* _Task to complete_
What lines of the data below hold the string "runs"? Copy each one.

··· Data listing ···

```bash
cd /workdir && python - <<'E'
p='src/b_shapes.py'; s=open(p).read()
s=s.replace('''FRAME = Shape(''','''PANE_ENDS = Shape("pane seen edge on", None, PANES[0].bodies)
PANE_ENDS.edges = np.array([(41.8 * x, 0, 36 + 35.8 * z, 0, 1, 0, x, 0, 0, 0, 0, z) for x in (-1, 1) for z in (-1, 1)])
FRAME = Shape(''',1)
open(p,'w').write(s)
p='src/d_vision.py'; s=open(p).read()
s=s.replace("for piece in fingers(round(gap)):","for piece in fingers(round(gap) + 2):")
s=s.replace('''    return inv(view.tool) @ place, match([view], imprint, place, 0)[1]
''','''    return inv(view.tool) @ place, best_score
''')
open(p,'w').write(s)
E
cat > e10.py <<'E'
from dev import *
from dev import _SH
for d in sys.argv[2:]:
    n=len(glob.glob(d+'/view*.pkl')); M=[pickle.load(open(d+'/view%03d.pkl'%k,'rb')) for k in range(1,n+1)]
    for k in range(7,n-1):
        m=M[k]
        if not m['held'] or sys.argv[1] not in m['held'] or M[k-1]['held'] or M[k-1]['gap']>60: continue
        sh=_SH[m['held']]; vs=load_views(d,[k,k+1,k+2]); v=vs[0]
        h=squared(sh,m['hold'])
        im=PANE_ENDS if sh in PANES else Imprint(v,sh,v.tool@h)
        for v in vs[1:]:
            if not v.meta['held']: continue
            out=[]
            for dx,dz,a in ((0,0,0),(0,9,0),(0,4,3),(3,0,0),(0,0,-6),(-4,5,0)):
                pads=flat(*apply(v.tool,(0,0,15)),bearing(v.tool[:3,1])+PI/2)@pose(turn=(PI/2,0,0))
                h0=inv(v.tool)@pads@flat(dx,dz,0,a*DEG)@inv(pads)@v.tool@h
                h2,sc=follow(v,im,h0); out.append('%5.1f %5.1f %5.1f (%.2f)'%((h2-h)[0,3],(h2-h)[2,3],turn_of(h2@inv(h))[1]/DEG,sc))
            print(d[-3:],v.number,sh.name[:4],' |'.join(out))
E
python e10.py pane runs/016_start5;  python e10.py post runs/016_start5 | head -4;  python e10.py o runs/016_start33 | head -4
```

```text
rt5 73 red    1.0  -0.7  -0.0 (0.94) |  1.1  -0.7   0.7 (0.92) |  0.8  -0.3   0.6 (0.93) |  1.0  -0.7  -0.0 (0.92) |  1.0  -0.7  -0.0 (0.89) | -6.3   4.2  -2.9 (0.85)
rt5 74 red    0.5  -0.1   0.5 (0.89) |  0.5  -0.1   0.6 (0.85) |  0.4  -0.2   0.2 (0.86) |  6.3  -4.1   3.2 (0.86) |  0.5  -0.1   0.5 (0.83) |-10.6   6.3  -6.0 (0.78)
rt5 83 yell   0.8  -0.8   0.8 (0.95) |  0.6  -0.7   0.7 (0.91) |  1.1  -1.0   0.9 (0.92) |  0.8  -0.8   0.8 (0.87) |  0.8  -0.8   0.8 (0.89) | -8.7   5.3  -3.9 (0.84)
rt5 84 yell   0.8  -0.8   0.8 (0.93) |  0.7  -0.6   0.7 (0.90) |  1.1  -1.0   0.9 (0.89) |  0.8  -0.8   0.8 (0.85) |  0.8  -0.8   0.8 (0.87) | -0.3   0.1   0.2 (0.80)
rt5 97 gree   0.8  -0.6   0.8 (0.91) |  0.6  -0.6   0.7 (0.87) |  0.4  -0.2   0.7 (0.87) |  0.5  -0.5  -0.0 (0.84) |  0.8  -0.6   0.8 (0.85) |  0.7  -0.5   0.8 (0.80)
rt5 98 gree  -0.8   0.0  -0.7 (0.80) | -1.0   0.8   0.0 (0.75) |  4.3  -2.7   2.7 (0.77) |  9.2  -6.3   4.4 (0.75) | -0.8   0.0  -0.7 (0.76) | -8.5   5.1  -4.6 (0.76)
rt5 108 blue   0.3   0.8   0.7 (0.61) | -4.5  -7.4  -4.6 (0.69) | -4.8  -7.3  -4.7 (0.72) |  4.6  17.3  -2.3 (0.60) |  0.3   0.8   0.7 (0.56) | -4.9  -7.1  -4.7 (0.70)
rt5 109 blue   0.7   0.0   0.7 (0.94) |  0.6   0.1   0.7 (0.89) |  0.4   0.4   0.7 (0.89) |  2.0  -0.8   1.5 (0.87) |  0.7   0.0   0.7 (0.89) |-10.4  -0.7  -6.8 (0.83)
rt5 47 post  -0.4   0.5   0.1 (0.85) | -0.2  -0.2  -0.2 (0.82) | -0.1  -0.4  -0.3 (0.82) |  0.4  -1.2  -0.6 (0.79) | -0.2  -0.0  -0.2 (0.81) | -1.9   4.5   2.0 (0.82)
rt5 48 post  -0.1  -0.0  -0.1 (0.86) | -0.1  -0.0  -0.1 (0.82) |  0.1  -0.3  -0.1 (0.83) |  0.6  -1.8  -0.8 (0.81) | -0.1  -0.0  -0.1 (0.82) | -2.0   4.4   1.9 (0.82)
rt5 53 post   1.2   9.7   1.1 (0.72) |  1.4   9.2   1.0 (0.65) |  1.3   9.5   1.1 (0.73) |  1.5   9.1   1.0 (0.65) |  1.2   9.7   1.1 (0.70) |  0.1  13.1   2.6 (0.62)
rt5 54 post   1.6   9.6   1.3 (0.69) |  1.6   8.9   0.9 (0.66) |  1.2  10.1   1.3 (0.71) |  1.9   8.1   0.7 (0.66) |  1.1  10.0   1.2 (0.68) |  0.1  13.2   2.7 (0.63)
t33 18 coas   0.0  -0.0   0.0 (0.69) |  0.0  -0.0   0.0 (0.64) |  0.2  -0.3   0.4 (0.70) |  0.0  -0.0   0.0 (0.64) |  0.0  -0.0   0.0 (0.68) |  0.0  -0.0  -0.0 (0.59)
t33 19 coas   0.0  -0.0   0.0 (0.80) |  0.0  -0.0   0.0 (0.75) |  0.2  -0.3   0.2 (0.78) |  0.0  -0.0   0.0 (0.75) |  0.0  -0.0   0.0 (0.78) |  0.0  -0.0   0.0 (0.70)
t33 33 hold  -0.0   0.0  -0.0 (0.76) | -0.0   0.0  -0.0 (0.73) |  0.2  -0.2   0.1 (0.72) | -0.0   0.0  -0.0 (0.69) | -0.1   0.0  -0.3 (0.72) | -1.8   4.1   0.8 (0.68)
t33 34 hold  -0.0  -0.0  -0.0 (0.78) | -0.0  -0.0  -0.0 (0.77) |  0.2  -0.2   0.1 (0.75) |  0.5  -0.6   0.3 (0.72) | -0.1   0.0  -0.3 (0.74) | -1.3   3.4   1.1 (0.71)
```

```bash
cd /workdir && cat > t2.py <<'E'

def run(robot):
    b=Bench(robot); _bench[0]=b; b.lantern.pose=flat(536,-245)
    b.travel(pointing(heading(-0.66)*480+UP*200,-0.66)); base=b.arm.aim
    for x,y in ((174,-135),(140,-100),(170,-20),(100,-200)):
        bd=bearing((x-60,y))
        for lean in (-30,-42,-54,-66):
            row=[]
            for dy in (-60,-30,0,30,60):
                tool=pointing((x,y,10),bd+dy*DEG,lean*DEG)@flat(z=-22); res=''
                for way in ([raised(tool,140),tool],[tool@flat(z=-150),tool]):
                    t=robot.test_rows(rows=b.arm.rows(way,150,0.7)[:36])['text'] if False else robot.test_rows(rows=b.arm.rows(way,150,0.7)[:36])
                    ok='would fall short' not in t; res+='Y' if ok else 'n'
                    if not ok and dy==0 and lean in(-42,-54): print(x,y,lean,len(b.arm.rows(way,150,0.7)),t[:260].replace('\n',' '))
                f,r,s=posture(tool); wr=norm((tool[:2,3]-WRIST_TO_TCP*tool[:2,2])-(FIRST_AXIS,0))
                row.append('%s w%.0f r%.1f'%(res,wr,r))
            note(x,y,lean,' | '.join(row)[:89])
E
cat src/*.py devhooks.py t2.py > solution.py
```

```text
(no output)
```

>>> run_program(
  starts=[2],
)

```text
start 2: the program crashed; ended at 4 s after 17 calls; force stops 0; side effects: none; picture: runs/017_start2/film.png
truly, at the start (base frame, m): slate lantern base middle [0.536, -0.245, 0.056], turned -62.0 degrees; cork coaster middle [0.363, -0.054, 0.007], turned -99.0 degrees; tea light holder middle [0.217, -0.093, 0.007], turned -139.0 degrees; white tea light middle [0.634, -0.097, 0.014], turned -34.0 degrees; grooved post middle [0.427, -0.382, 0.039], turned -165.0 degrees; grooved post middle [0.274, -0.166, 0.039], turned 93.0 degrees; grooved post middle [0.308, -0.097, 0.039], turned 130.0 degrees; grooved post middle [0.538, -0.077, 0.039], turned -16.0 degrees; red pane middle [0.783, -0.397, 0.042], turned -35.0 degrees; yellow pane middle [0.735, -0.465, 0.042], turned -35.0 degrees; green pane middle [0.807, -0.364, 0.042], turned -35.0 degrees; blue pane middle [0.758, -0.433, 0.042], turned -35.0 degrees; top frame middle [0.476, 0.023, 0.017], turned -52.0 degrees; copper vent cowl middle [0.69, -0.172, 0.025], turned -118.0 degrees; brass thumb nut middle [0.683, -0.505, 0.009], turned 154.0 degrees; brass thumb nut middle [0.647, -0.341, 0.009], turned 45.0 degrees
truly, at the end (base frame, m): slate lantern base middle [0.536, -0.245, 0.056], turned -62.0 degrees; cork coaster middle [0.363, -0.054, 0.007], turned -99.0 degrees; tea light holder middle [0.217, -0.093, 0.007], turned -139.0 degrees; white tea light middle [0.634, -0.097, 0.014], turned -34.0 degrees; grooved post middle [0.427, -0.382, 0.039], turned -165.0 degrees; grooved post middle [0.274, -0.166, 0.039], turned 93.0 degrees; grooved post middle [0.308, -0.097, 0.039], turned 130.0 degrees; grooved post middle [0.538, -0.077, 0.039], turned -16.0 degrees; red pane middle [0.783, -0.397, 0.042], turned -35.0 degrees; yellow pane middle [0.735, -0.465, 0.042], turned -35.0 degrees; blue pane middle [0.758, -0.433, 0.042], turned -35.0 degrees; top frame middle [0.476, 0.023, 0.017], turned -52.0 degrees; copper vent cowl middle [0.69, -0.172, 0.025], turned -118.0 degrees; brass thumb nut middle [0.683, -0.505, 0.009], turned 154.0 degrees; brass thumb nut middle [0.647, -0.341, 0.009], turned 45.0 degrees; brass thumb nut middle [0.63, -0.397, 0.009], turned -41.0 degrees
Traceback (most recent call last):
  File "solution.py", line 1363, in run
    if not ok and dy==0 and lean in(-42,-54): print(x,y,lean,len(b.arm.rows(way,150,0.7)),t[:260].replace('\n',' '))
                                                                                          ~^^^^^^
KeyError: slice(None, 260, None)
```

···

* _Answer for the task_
python e10.py pane runs/016_start5;  python e10.py post runs/016_start5 | head -4;  python e10.py o runs/016_start33 | head -4
start 2: the program crashed; ended at 4 s after 17 calls; force stops 0; side effects: none; picture: runs/017_start2/film.png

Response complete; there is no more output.